The Old Man & The Sea

The Old Man & The Sea

We’ve been working hard on writing our next book (which is why you may not have seen us blog as much as before) – “Someone To Tell It To: Leading a Compassionate Life”, with the goal having it published in time for Christmas 2015. The book explores the meaning and depth of compassion and shares examples of acts of compassion in everyday life. Using stories and essays from our own lives and the lives of others, as we did in our first book, “Someone To Tell It To: Sharing Life’s Journey”, we hope to awaken in individuals and in churches the ability to live compassionately with everyone we meet.

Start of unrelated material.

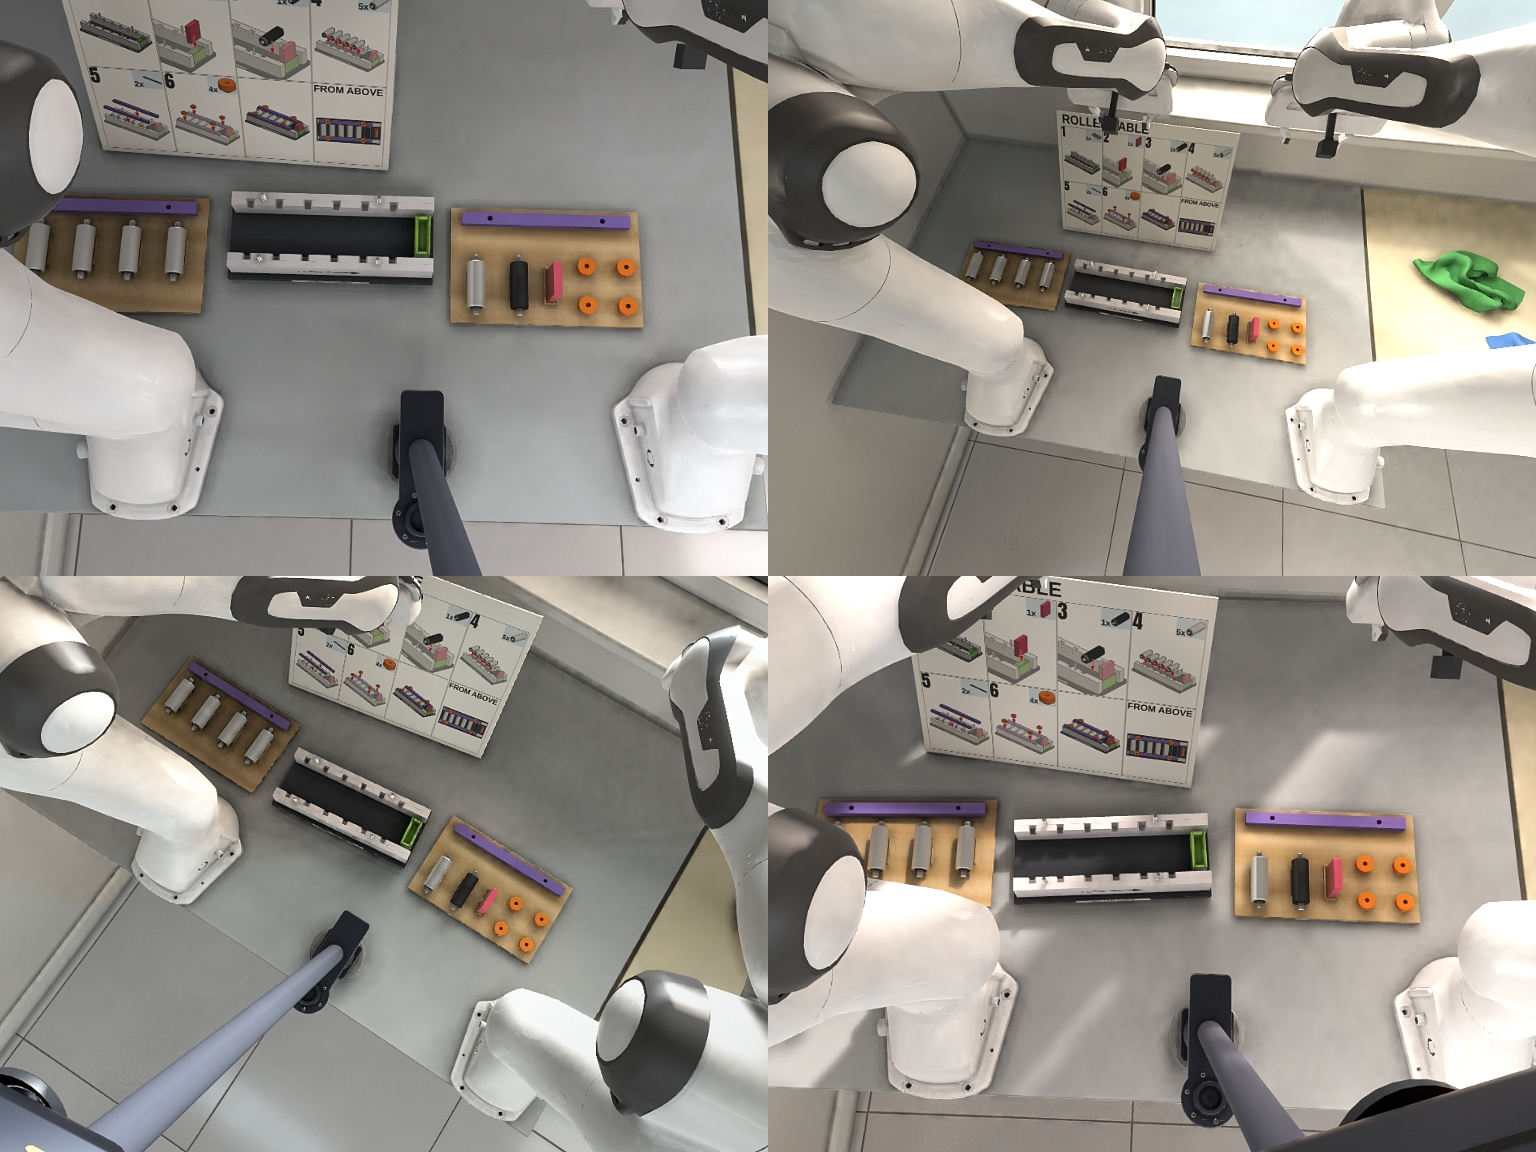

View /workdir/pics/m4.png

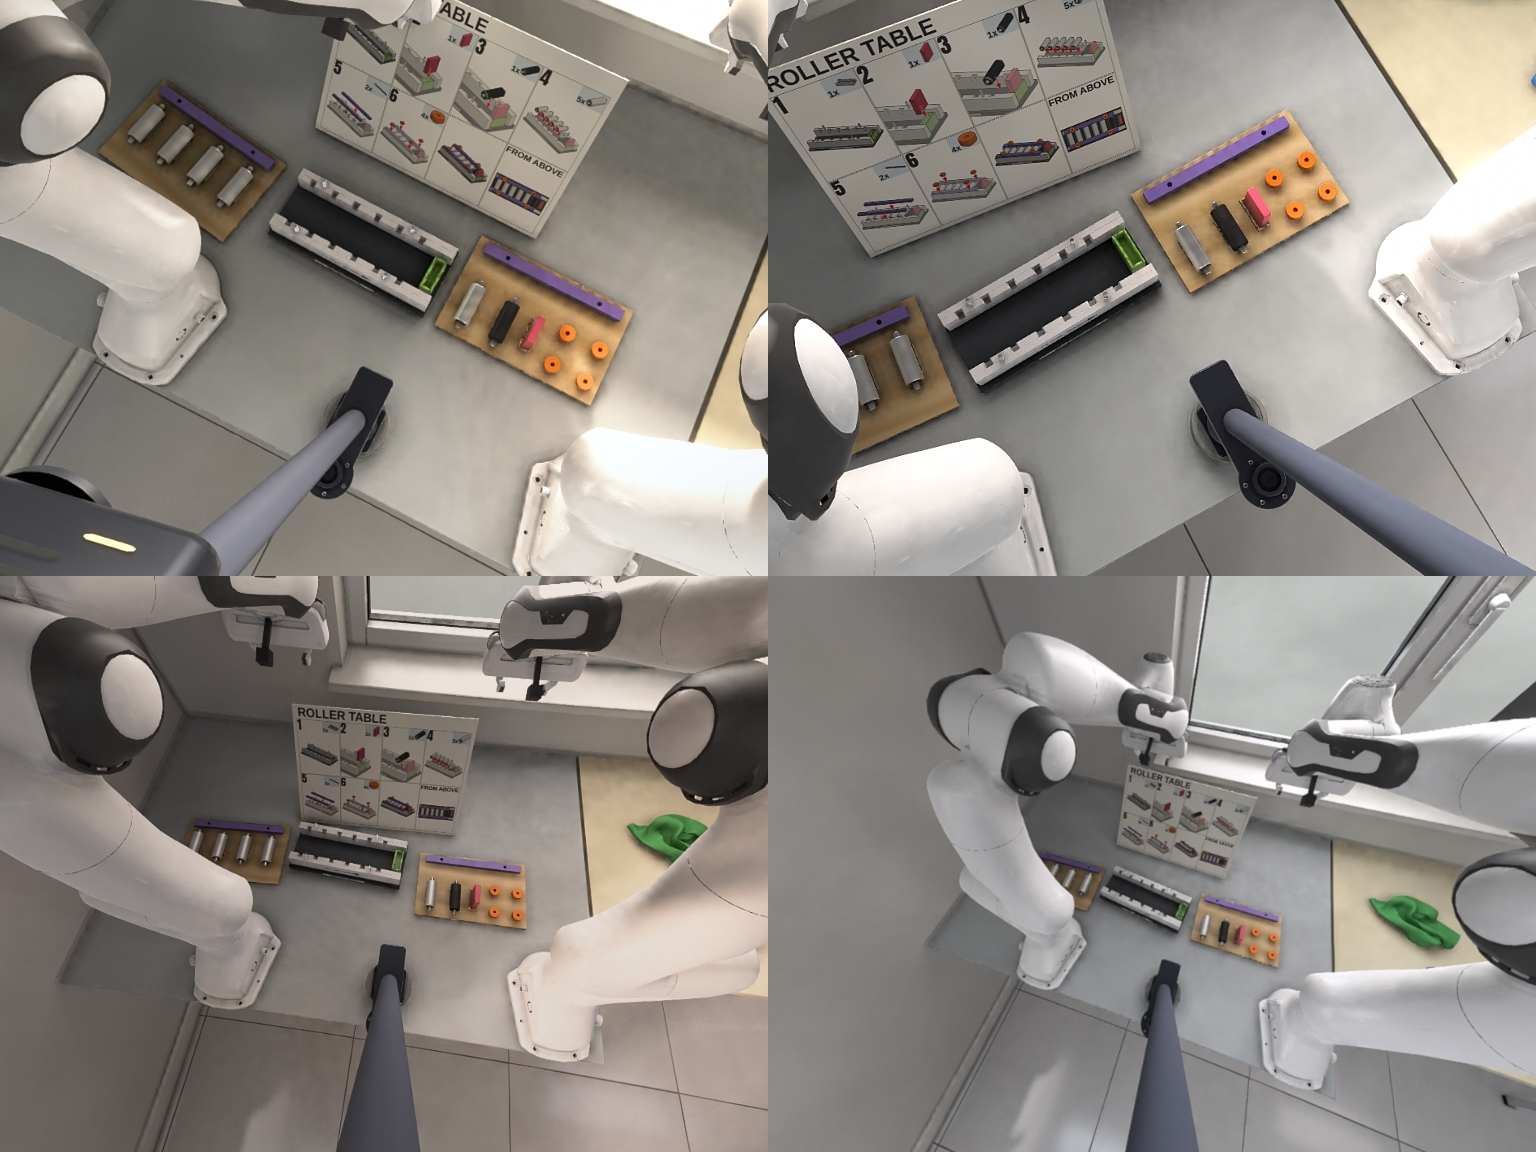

Here’s an excerpt of one of the stories, this one written by Tom:
“Pain has a way of clipping our wings and keeping us from being able to fly … and if left unresolved for very long, you can almost forget that you were ever created to fly in the first place.”

– W. Paul Young

Seagulls circled overhead waiting and watching for one of our four small children to throw them a donut hole from Dunkin Donuts. Airplanes buzzed overhead with the latest advertisement: “Eat at Gino’s pizzeria, $29.99 for a family of five.” A school of dolphin bobbed in and out of the water off in the distance. The spirit of delight and serenity was everywhere. It was a picture perfect summer afternoon, mid 80’s, low humidity, and there wasn’t a cloud in the sky to ruin the suns glow.

Our family camped out in our usual spot underneath the fishing pier in Ocean Grove, NJ, the very same spot my grandparents and spent many summer mornings decades previously. Many photo albums had been filled because of this very spot.

My son Luke and I started building sand castles, imaging a world where toy sea creatures ruled the day. Our eldest daughter Lillian tried desperately to pass the Frisbee into the crisp sea breeze, laughing hysterically as the wind threw the disc in the opposite direction of her target. We smiled and laughed as if there wasn’t a care in the world.

A decrepit voice in a thick Italian accent called out:

“You have a beautiful family.”

I looked all around me but couldn’t find the source of the one who had spoken.

“You have such a beautiful family! Do you come here often?”

I looked up and noticed an elderly man hunched over on bench. He smiled, waved, and sat up to the best of his ability.

“Good afternoon!” I said. “Yes, we do come here often. Our family has been coming to this very spot for decades!!!”

“That’s really great. This is such a special place, isn’t it?!”

Now the old man had my attention. He obviously had been here before and so I felt like it was important to take a moment and soak in, along with him, the beauty all around us.

“Do you live here?” I shouted as loudly as I could, sensing that he had some hearing issues.

“I do live here. I live on Broadway St. I’m here all year round.”

If he didn’t have my fullest attention until that moment, he did now. Anyone who lives in the small community of Ocean Grove has a very special bond that we all share together. And not only that, someone who lives there year round has an especially strong connection to the town, the people, and, of course, the beach. So many people come and go throughout the summer. Most folks who own a house leave as soon as the summer ends, so it grabbed my attention knowing that this elderly man lived 2 blocks from the Jersey Shore, year round.

“I walk to the end of this pier every day. I can’t move as quickly as I used to though, so it takes me a lot longer to reach the end. I leave the house at 6:30am every day. The summer is my favorite time year. I love watching families being families.”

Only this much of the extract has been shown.